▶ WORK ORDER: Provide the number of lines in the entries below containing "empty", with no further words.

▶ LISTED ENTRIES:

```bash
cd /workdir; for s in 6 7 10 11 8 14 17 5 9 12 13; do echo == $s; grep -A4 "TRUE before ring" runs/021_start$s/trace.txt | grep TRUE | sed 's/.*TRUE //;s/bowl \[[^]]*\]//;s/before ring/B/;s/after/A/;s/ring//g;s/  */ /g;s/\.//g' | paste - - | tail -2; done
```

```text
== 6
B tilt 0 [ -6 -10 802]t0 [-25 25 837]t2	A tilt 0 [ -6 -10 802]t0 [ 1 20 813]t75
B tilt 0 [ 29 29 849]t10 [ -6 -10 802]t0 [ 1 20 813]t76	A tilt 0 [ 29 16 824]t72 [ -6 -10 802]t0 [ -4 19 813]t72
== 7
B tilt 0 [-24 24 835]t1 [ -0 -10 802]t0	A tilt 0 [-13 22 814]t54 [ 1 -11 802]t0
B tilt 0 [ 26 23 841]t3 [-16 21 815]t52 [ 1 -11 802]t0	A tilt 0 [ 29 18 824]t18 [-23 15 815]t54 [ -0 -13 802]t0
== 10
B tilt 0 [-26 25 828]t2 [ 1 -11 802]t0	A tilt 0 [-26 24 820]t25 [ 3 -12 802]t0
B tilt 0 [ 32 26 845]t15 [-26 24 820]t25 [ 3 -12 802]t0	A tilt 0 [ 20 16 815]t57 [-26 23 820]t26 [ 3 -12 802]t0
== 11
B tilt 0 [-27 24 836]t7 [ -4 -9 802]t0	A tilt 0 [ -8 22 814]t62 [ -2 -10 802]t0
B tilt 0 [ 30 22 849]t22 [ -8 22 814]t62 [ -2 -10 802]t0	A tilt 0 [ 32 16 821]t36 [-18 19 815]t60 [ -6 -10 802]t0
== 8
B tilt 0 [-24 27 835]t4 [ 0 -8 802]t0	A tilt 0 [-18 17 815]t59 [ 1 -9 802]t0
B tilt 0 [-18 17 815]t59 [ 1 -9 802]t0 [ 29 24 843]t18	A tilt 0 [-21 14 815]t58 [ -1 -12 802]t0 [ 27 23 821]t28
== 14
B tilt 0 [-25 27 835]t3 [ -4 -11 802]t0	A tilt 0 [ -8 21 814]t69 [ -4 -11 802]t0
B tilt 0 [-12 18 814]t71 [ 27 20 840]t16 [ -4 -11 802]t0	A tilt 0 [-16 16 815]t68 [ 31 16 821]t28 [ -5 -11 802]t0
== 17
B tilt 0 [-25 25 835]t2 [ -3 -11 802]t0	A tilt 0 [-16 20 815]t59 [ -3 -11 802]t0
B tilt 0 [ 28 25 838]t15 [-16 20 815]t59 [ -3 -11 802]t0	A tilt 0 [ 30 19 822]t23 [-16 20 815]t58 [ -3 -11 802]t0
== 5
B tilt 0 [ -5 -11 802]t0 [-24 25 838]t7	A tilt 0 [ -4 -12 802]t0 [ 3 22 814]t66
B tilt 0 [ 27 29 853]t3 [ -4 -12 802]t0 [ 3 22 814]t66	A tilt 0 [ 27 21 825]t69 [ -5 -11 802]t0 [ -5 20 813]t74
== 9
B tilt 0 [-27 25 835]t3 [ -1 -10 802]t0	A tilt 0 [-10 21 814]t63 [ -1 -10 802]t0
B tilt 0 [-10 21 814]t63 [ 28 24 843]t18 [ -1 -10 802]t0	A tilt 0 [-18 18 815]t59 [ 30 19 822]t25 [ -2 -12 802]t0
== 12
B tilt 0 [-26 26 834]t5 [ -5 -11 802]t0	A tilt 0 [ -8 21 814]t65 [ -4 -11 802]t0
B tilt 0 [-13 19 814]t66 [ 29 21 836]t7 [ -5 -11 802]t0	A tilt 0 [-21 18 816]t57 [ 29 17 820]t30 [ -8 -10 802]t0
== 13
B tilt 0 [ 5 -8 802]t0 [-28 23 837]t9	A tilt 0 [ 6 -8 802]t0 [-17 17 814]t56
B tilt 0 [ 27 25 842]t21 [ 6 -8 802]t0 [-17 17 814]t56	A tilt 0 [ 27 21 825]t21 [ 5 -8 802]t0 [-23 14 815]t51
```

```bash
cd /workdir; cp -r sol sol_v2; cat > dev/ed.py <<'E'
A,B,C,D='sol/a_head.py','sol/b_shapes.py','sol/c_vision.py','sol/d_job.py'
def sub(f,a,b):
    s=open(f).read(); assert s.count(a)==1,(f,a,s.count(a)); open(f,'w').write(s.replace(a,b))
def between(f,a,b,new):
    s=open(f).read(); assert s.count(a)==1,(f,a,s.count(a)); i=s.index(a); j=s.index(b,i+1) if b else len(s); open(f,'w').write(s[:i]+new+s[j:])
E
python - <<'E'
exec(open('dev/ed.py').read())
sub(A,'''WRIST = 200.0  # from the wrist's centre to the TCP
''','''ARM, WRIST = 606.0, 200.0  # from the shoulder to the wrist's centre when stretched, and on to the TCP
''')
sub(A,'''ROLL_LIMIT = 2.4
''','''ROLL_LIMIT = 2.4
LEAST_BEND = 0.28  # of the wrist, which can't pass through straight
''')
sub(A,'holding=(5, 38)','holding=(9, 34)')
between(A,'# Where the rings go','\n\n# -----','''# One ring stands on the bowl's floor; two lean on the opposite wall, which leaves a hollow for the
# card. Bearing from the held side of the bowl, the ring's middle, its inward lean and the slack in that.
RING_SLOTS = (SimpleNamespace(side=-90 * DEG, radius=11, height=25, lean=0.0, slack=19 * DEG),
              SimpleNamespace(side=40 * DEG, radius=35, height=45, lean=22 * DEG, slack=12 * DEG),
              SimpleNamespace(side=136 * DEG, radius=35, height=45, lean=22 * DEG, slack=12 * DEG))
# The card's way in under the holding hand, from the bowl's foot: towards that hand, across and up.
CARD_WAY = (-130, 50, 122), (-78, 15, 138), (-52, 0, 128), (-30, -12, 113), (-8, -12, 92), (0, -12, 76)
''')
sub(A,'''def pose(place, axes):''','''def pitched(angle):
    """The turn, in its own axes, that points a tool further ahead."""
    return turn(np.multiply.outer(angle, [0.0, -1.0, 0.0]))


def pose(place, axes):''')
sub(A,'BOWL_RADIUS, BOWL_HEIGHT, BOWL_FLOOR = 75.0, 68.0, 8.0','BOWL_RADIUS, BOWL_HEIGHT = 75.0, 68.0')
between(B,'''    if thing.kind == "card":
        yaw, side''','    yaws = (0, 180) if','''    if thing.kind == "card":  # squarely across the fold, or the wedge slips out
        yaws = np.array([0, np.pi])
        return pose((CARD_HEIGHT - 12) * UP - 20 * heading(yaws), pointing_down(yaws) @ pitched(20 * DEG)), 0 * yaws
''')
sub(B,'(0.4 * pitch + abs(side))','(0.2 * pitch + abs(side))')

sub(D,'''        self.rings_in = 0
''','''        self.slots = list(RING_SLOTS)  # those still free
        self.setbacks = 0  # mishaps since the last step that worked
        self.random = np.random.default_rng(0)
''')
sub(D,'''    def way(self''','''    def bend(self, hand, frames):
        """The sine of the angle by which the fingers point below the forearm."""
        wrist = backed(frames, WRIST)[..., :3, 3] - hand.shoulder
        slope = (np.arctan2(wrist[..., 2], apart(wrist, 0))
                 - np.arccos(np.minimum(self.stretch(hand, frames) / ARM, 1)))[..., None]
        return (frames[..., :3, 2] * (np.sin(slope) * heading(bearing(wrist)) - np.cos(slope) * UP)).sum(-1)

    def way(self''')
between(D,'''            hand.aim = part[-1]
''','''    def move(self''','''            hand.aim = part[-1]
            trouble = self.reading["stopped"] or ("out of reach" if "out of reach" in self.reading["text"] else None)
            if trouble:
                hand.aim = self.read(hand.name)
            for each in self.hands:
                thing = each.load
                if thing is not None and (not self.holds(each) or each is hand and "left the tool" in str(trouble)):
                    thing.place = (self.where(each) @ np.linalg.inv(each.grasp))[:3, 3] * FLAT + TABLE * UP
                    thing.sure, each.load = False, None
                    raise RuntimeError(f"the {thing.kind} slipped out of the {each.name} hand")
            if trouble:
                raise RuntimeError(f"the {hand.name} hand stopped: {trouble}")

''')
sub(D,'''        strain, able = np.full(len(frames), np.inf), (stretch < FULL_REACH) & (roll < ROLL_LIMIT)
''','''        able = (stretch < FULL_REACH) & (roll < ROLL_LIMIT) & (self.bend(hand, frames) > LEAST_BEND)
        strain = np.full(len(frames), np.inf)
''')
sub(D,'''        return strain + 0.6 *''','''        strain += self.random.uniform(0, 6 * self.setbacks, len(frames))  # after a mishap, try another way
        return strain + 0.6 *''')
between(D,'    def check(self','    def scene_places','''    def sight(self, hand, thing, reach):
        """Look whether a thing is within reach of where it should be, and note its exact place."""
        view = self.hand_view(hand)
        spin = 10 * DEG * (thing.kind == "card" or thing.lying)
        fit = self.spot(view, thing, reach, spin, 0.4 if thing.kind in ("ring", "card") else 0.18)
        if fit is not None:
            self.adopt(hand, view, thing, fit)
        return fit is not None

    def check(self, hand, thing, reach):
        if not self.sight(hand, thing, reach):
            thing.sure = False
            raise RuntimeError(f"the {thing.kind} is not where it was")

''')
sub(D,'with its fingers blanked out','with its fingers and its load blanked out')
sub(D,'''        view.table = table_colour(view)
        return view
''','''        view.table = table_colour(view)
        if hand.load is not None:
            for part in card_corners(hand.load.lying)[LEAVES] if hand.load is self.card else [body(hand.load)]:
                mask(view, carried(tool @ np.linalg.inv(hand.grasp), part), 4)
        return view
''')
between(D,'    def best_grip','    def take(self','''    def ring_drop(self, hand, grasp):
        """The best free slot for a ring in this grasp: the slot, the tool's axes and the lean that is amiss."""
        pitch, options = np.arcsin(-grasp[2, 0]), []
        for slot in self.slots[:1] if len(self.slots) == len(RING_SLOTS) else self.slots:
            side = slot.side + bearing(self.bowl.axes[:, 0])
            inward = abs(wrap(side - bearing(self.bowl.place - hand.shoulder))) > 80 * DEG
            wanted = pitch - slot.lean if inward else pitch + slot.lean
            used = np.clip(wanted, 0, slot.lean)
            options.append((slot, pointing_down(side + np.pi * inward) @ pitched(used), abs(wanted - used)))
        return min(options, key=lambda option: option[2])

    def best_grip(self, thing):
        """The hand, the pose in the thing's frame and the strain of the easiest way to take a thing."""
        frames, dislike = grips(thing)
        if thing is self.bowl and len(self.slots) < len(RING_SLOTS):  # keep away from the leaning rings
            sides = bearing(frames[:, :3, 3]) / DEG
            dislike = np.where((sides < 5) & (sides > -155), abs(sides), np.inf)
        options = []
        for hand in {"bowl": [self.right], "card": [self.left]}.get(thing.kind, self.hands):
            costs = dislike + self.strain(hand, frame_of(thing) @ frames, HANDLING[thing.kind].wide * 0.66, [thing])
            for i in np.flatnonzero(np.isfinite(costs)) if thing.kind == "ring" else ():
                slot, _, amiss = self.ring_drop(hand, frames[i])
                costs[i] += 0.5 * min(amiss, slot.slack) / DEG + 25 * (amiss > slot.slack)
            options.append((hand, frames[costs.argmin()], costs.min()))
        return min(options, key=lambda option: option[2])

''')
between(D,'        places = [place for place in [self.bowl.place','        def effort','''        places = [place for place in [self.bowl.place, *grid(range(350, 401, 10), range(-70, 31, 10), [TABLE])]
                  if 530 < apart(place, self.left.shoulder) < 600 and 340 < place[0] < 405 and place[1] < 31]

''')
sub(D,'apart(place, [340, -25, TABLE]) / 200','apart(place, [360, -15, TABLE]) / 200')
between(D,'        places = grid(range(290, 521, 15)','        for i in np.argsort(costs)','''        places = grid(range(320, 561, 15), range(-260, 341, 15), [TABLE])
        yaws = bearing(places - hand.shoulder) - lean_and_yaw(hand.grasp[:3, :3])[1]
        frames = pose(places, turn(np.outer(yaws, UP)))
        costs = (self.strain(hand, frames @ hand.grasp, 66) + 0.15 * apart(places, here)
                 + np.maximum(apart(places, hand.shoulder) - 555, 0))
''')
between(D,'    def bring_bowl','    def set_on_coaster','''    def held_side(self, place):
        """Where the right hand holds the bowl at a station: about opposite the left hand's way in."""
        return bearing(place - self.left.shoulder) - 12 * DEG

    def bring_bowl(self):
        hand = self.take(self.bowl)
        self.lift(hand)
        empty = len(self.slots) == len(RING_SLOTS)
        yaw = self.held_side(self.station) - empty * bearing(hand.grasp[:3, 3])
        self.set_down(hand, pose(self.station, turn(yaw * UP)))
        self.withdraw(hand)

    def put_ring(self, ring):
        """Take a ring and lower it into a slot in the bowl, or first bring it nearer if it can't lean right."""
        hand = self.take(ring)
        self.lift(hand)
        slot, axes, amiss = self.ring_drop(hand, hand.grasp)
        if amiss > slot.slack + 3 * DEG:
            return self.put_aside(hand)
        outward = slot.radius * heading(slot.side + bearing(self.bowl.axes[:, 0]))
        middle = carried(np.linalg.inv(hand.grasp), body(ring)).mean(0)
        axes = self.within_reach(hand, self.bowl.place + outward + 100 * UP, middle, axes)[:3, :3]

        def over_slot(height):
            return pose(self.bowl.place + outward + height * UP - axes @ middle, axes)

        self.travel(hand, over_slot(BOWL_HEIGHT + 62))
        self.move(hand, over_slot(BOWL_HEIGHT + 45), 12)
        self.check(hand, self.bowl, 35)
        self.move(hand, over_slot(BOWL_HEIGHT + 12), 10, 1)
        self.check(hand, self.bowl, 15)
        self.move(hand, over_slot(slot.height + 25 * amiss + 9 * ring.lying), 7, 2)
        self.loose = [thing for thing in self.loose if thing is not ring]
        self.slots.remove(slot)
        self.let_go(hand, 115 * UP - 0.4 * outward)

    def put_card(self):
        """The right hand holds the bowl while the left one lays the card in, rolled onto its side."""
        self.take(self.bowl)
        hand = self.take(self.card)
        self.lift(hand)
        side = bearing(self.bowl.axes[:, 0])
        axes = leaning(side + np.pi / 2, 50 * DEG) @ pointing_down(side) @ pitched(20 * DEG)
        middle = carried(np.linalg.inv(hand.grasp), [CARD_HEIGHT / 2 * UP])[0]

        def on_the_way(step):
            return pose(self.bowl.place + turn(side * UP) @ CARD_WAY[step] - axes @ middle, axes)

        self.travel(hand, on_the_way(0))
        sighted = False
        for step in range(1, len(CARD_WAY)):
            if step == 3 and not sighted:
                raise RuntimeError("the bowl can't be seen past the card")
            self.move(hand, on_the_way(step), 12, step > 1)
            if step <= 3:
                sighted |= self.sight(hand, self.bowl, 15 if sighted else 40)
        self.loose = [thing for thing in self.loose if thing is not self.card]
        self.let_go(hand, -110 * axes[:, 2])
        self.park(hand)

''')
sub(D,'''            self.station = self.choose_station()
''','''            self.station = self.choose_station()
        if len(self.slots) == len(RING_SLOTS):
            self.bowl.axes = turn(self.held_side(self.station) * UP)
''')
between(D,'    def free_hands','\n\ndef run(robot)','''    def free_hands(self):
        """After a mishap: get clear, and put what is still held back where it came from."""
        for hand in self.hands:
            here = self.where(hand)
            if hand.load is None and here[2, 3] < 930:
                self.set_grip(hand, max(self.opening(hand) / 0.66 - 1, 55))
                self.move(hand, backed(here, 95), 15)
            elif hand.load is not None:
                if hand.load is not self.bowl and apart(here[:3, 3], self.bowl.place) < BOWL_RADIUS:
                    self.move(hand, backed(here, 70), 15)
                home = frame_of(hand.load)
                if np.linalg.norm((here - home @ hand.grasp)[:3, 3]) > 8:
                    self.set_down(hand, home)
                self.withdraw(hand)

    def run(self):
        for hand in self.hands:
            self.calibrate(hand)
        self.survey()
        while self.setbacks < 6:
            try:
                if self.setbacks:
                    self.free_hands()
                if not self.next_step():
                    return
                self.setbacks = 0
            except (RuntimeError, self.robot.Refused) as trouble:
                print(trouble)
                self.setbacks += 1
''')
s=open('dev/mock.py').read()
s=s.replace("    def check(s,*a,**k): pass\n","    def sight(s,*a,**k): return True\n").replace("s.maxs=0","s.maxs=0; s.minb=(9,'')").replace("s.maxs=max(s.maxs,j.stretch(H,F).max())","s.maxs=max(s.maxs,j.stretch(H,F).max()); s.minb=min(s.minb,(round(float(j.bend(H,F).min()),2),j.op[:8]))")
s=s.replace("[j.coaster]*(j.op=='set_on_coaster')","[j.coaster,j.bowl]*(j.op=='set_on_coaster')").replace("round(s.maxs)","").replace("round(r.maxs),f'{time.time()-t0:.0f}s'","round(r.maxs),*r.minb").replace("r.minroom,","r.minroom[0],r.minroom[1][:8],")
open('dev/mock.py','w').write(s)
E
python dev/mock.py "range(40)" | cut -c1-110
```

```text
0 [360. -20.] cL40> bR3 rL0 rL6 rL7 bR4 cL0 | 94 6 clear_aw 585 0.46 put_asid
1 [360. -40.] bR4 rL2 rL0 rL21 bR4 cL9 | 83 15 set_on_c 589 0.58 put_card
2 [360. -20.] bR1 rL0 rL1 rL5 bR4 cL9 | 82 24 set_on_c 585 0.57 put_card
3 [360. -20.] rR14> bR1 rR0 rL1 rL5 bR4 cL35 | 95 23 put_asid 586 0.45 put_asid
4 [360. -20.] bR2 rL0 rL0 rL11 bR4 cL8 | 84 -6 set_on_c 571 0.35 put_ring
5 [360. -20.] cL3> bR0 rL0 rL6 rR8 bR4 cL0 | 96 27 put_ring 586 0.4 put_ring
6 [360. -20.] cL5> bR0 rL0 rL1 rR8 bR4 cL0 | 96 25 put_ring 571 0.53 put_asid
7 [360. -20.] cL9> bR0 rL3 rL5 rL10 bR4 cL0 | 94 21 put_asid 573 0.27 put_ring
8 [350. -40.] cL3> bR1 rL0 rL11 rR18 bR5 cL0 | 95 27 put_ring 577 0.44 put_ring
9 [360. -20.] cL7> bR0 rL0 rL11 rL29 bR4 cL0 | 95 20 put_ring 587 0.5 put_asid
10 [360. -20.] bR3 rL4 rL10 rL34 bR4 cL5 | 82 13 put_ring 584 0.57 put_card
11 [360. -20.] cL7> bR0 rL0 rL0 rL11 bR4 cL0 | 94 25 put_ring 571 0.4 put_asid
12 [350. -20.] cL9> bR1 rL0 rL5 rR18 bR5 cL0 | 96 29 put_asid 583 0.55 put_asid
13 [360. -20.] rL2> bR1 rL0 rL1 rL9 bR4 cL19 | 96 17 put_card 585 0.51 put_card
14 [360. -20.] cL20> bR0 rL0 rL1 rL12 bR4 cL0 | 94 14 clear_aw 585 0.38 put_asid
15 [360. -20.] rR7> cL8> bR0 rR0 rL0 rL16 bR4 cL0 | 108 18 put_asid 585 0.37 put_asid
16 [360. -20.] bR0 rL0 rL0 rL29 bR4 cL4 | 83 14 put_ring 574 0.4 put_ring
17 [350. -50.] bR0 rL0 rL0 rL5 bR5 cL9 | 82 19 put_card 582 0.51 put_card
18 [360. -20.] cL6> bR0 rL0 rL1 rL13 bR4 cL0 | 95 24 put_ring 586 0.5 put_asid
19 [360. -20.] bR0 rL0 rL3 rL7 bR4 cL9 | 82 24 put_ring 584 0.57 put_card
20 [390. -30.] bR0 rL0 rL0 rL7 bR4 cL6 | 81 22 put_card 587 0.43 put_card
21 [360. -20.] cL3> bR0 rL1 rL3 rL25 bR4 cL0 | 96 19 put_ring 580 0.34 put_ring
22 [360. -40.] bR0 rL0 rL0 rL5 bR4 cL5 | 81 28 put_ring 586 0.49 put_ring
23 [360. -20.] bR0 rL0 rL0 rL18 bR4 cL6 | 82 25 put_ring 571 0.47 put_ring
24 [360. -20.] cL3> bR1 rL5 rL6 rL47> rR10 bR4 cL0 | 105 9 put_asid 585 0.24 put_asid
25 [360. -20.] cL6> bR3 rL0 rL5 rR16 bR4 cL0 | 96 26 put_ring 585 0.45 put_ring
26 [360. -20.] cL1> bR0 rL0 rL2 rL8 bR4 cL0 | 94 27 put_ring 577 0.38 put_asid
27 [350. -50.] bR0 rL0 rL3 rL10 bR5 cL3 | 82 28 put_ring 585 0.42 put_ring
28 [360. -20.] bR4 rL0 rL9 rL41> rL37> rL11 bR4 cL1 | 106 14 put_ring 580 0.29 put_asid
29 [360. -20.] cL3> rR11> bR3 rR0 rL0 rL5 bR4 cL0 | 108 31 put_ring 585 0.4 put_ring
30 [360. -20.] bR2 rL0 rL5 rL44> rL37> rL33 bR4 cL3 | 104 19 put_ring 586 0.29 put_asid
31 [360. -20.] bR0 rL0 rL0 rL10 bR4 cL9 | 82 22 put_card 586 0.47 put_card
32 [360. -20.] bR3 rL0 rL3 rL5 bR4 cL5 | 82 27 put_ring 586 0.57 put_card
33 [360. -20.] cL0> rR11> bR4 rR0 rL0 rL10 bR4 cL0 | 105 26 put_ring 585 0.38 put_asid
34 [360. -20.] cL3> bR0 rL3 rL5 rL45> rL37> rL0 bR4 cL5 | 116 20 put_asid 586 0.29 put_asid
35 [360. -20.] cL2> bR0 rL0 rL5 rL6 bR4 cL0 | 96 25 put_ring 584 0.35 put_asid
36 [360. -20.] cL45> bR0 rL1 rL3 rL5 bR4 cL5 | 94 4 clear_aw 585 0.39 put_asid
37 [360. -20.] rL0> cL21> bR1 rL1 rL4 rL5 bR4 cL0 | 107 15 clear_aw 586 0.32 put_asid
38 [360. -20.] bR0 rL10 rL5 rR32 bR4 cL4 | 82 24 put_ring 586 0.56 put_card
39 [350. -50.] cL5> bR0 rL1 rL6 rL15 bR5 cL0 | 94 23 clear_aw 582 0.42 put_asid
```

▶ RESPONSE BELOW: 2